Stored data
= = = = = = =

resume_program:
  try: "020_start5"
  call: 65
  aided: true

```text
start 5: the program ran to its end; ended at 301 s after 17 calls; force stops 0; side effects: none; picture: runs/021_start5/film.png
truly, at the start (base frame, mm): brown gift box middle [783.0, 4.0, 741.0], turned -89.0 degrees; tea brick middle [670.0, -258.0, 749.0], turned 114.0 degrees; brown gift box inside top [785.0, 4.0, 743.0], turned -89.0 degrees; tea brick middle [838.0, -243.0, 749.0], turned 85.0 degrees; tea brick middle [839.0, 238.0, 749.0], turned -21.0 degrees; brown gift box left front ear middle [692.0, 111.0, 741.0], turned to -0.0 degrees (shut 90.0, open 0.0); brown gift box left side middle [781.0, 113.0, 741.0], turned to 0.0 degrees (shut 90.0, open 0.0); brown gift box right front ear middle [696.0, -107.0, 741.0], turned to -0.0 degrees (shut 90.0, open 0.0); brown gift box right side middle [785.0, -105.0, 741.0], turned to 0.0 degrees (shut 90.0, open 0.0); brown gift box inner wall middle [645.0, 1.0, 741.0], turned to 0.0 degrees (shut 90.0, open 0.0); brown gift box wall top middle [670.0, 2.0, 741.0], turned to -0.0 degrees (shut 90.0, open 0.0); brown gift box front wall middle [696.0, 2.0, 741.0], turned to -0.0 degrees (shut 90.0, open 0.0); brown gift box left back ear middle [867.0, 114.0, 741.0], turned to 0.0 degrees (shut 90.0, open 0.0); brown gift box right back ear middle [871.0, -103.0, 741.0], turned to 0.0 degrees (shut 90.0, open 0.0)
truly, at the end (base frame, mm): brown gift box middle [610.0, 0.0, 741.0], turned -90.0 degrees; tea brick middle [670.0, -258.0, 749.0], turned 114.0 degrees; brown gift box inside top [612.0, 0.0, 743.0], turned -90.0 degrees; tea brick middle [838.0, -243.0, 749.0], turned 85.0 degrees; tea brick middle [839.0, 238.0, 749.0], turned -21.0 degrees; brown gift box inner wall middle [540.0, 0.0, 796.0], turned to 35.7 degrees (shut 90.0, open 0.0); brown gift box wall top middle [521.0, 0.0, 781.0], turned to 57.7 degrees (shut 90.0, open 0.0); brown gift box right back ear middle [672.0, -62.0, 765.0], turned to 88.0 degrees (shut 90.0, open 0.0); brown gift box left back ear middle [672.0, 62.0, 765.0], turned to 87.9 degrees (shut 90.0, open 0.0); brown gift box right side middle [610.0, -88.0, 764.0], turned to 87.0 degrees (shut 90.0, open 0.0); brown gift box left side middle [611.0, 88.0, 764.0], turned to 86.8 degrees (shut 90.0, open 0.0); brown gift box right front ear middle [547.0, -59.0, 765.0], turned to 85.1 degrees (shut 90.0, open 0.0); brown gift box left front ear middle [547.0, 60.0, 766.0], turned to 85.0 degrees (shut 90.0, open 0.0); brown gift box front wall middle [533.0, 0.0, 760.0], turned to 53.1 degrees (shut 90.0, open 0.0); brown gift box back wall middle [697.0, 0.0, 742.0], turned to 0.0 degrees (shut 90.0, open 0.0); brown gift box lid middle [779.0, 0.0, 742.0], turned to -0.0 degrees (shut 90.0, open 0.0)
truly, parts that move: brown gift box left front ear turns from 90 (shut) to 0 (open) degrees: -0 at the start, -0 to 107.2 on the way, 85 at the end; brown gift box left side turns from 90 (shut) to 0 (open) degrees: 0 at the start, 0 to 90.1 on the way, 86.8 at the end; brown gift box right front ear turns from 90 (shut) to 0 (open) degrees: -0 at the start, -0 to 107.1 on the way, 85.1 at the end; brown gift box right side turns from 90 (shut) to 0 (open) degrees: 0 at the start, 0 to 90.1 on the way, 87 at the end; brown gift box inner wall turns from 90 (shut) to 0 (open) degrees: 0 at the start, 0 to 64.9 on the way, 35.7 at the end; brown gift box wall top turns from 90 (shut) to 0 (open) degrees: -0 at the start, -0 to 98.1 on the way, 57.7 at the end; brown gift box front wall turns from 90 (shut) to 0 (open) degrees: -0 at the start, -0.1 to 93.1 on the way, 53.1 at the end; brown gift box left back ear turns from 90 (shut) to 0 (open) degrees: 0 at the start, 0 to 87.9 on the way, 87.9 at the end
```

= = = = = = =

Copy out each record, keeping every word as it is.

resume_program:
  try: "020_start5"
  call: 65
  aided: true

```text
start 5: the program ran to its end; ended at 301 s after 17 calls; force stops 0; side effects: none; picture: runs/021_start5/film.png
truly, at the start (base frame, mm): brown gift box middle [783.0, 4.0, 741.0], turned -89.0 degrees; tea brick middle [670.0, -258.0, 749.0], turned 114.0 degrees; brown gift box inside top [785.0, 4.0, 743.0], turned -89.0 degrees; tea brick middle [838.0, -243.0, 749.0], turned 85.0 degrees; tea brick middle [839.0, 238.0, 749.0], turned -21.0 degrees; brown gift box left front ear middle [692.0, 111.0, 741.0], turned to -0.0 degrees (shut 90.0, open 0.0); brown gift box left side middle [781.0, 113.0, 741.0], turned to 0.0 degrees (shut 90.0, open 0.0); brown gift box right front ear middle [696.0, -107.0, 741.0], turned to -0.0 degrees (shut 90.0, open 0.0); brown gift box right side middle [785.0, -105.0, 741.0], turned to 0.0 degrees (shut 90.0, open 0.0); brown gift box inner wall middle [645.0, 1.0, 741.0], turned to 0.0 degrees (shut 90.0, open 0.0); brown gift box wall top middle [670.0, 2.0, 741.0], turned to -0.0 degrees (shut 90.0, open 0.0); brown gift box front wall middle [696.0, 2.0, 741.0], turned to -0.0 degrees (shut 90.0, open 0.0); brown gift box left back ear middle [867.0, 114.0, 741.0], turned to 0.0 degrees (shut 90.0, open 0.0); brown gift box right back ear middle [871.0, -103.0, 741.0], turned to 0.0 degrees (shut 90.0, open 0.0)
truly, at the end (base frame, mm): brown gift box middle [610.0, 0.0, 741.0], turned -90.0 degrees; tea brick middle [670.0, -258.0, 749.0], turned 114.0 degrees; brown gift box inside top [612.0, 0.0, 743.0], turned -90.0 degrees; tea brick middle [838.0, -243.0, 749.0], turned 85.0 degrees; tea brick middle [839.0, 238.0, 749.0], turned -21.0 degrees; brown gift box inner wall middle [540.0, 0.0, 796.0], turned to 35.7 degrees (shut 90.0, open 0.0); brown gift box wall top middle [521.0, 0.0, 781.0], turned to 57.7 degrees (shut 90.0, open 0.0); brown gift box right back ear middle [672.0, -62.0, 765.0], turned to 88.0 degrees (shut 90.0, open 0.0); brown gift box left back ear middle [672.0, 62.0, 765.0], turned to 87.9 degrees (shut 90.0, open 0.0); brown gift box right side middle [610.0, -88.0, 764.0], turned to 87.0 degrees (shut 90.0, open 0.0); brown gift box left side middle [611.0, 88.0, 764.0], turned to 86.8 degrees (shut 90.0, open 0.0); brown gift box right front ear middle [547.0, -59.0, 765.0], turned to 85.1 degrees (shut 90.0, open 0.0); brown gift box left front ear middle [547.0, 60.0, 766.0], turned to 85.0 degrees (shut 90.0, open 0.0); brown gift box front wall middle [533.0, 0.0, 760.0], turned to 53.1 degrees (shut 90.0, open 0.0); brown gift box back wall middle [697.0, 0.0, 742.0], turned to 0.0 degrees (shut 90.0, open 0.0); brown gift box lid middle [779.0, 0.0, 742.0], turned to -0.0 degrees (shut 90.0, open 0.0)
truly, parts that move: brown gift box left front ear turns from 90 (shut) to 0 (open) degrees: -0 at the start, -0 to 107.2 on the way, 85 at the end; brown gift box left side turns from 90 (shut) to 0 (open) degrees: 0 at the start, 0 to 90.1 on the way, 86.8 at the end; brown gift box right front ear turns from 90 (shut) to 0 (open) degrees: -0 at the start, -0 to 107.1 on the way, 85.1 at the end; brown gift box right side turns from 90 (shut) to 0 (open) degrees: 0 at the start, 0 to 90.1 on the way, 87 at the end; brown gift box inner wall turns from 90 (shut) to 0 (open) degrees: 0 at the start, 0 to 64.9 on the way, 35.7 at the end; brown gift box wall top turns from 90 (shut) to 0 (open) degrees: -0 at the start, -0 to 98.1 on the way, 57.7 at the end; brown gift box front wall turns from 90 (shut) to 0 (open) degrees: -0 at the start, -0.1 to 93.1 on the way, 53.1 at the end; brown gift box left back ear turns from 90 (shut) to 0 (open) degrees: 0 at the start, 0 to 87.9 on the way, 87.9 at the end
```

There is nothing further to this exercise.